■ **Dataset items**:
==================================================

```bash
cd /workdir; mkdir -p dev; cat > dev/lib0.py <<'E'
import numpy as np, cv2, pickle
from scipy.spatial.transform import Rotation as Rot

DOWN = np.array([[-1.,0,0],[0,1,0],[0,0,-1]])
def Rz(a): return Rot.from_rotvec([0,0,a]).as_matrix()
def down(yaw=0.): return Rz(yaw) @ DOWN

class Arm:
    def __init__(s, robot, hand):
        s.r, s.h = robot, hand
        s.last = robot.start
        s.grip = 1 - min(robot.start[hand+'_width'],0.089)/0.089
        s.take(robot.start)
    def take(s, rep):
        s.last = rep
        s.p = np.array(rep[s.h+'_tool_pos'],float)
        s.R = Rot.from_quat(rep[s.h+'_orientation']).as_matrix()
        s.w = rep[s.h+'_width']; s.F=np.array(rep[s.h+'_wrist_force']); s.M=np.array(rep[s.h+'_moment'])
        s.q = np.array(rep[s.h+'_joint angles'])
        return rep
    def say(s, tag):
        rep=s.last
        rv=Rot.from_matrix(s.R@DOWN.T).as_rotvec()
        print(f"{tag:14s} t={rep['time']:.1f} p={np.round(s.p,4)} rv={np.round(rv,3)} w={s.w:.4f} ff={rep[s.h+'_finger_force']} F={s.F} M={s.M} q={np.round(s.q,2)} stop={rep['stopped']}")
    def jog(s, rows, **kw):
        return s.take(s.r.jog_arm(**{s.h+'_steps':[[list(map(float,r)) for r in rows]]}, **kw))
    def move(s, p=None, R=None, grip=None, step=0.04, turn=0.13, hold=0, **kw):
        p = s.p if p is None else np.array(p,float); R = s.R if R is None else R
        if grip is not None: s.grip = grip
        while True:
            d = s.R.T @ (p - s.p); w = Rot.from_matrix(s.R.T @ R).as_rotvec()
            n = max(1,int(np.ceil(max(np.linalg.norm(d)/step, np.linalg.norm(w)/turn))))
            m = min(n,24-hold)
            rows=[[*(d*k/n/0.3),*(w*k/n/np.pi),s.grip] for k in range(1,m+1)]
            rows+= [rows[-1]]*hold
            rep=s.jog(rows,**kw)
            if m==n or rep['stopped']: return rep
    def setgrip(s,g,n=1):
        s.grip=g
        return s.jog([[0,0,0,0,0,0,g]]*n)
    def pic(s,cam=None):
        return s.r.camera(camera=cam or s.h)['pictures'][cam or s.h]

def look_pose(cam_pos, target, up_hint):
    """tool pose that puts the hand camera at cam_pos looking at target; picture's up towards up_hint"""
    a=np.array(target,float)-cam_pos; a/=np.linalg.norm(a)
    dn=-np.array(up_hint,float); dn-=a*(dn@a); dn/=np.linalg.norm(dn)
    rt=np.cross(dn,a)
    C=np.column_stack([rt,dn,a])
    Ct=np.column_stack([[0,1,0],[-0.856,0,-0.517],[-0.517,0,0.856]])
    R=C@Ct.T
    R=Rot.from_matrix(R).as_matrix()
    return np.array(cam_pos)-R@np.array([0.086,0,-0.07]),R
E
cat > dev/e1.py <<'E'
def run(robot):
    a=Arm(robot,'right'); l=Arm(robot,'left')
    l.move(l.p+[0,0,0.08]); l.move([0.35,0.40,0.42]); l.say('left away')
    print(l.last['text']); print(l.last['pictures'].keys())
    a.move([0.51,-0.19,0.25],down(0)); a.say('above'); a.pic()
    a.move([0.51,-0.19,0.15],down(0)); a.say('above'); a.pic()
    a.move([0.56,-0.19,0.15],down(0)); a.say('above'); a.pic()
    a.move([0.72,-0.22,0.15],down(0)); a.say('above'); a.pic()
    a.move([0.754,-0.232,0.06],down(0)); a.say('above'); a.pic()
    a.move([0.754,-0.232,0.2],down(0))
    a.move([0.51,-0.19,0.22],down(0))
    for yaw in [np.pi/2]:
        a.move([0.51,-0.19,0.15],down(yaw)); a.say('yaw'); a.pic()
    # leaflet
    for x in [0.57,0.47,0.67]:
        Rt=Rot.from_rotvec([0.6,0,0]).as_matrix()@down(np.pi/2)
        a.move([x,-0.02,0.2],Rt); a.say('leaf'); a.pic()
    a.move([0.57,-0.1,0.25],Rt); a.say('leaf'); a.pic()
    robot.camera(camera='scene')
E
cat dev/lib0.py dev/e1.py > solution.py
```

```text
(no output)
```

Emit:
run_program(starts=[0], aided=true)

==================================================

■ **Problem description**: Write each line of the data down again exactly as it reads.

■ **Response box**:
```bash
cd /workdir; mkdir -p dev; cat > dev/lib0.py <<'E'
import numpy as np, cv2, pickle
from scipy.spatial.transform import Rotation as Rot

DOWN = np.array([[-1.,0,0],[0,1,0],[0,0,-1]])
def Rz(a): return Rot.from_rotvec([0,0,a]).as_matrix()
def down(yaw=0.): return Rz(yaw) @ DOWN

class Arm:
    def __init__(s, robot, hand):
        s.r, s.h = robot, hand
        s.last = robot.start
        s.grip = 1 - min(robot.start[hand+'_width'],0.089)/0.089
        s.take(robot.start)
    def take(s, rep):
        s.last = rep
        s.p = np.array(rep[s.h+'_tool_pos'],float)
        s.R = Rot.from_quat(rep[s.h+'_orientation']).as_matrix()
        s.w = rep[s.h+'_width']; s.F=np.array(rep[s.h+'_wrist_force']); s.M=np.array(rep[s.h+'_moment'])
        s.q = np.array(rep[s.h+'_joint angles'])
        return rep
    def say(s, tag):
        rep=s.last
        rv=Rot.from_matrix(s.R@DOWN.T).as_rotvec()
        print(f"{tag:14s} t={rep['time']:.1f} p={np.round(s.p,4)} rv={np.round(rv,3)} w={s.w:.4f} ff={rep[s.h+'_finger_force']} F={s.F} M={s.M} q={np.round(s.q,2)} stop={rep['stopped']}")
    def jog(s, rows, **kw):
        return s.take(s.r.jog_arm(**{s.h+'_steps':[[list(map(float,r)) for r in rows]]}, **kw))
    def move(s, p=None, R=None, grip=None, step=0.04, turn=0.13, hold=0, **kw):
        p = s.p if p is None else np.array(p,float); R = s.R if R is None else R
        if grip is not None: s.grip = grip
        while True:
            d = s.R.T @ (p - s.p); w = Rot.from_matrix(s.R.T @ R).as_rotvec()
            n = max(1,int(np.ceil(max(np.linalg.norm(d)/step, np.linalg.norm(w)/turn))))
            m = min(n,24-hold)
            rows=[[*(d*k/n/0.3),*(w*k/n/np.pi),s.grip] for k in range(1,m+1)]
            rows+= [rows[-1]]*hold
            rep=s.jog(rows,**kw)
            if m==n or rep['stopped']: return rep
    def setgrip(s,g,n=1):
        s.grip=g
        return s.jog([[0,0,0,0,0,0,g]]*n)
    def pic(s,cam=None):
        return s.r.camera(camera=cam or s.h)['pictures'][cam or s.h]

def look_pose(cam_pos, target, up_hint):
    """tool pose that puts the hand camera at cam_pos looking at target; picture's up towards up_hint"""
    a=np.array(target,float)-cam_pos; a/=np.linalg.norm(a)
    dn=-np.array(up_hint,float); dn-=a*(dn@a); dn/=np.linalg.norm(dn)
    rt=np.cross(dn,a)
    C=np.column_stack([rt,dn,a])
    Ct=np.column_stack([[0,1,0],[-0.856,0,-0.517],[-0.517,0,0.856]])
    R=C@Ct.T
    R=Rot.from_matrix(R).as_matrix()
    return np.array(cam_pos)-R@np.array([0.086,0,-0.07]),R
E
cat > dev/e1.py <<'E'
def run(robot):
    a=Arm(robot,'right'); l=Arm(robot,'left')
    l.move(l.p+[0,0,0.08]); l.move([0.35,0.40,0.42]); l.say('left away')
    print(l.last['text']); print(l.last['pictures'].keys())
    a.move([0.51,-0.19,0.25],down(0)); a.say('above'); a.pic()
    a.move([0.51,-0.19,0.15],down(0)); a.say('above'); a.pic()
    a.move([0.56,-0.19,0.15],down(0)); a.say('above'); a.pic()
    a.move([0.72,-0.22,0.15],down(0)); a.say('above'); a.pic()
    a.move([0.754,-0.232,0.06],down(0)); a.say('above'); a.pic()
    a.move([0.754,-0.232,0.2],down(0))
    a.move([0.51,-0.19,0.22],down(0))
    for yaw in [np.pi/2]:
        a.move([0.51,-0.19,0.15],down(yaw)); a.say('yaw'); a.pic()
    # leaflet
    for x in [0.57,0.47,0.67]:
        Rt=Rot.from_rotvec([0.6,0,0]).as_matrix()@down(np.pi/2)
        a.move([x,-0.02,0.2],Rt); a.say('leaf'); a.pic()
    a.move([0.57,-0.1,0.25],Rt); a.say('leaf'); a.pic()
    robot.camera(camera='scene')
E
cat dev/lib0.py dev/e1.py > solution.py
```

```text
(no output)
```

Emit:
run_program(starts=[0], aided=true)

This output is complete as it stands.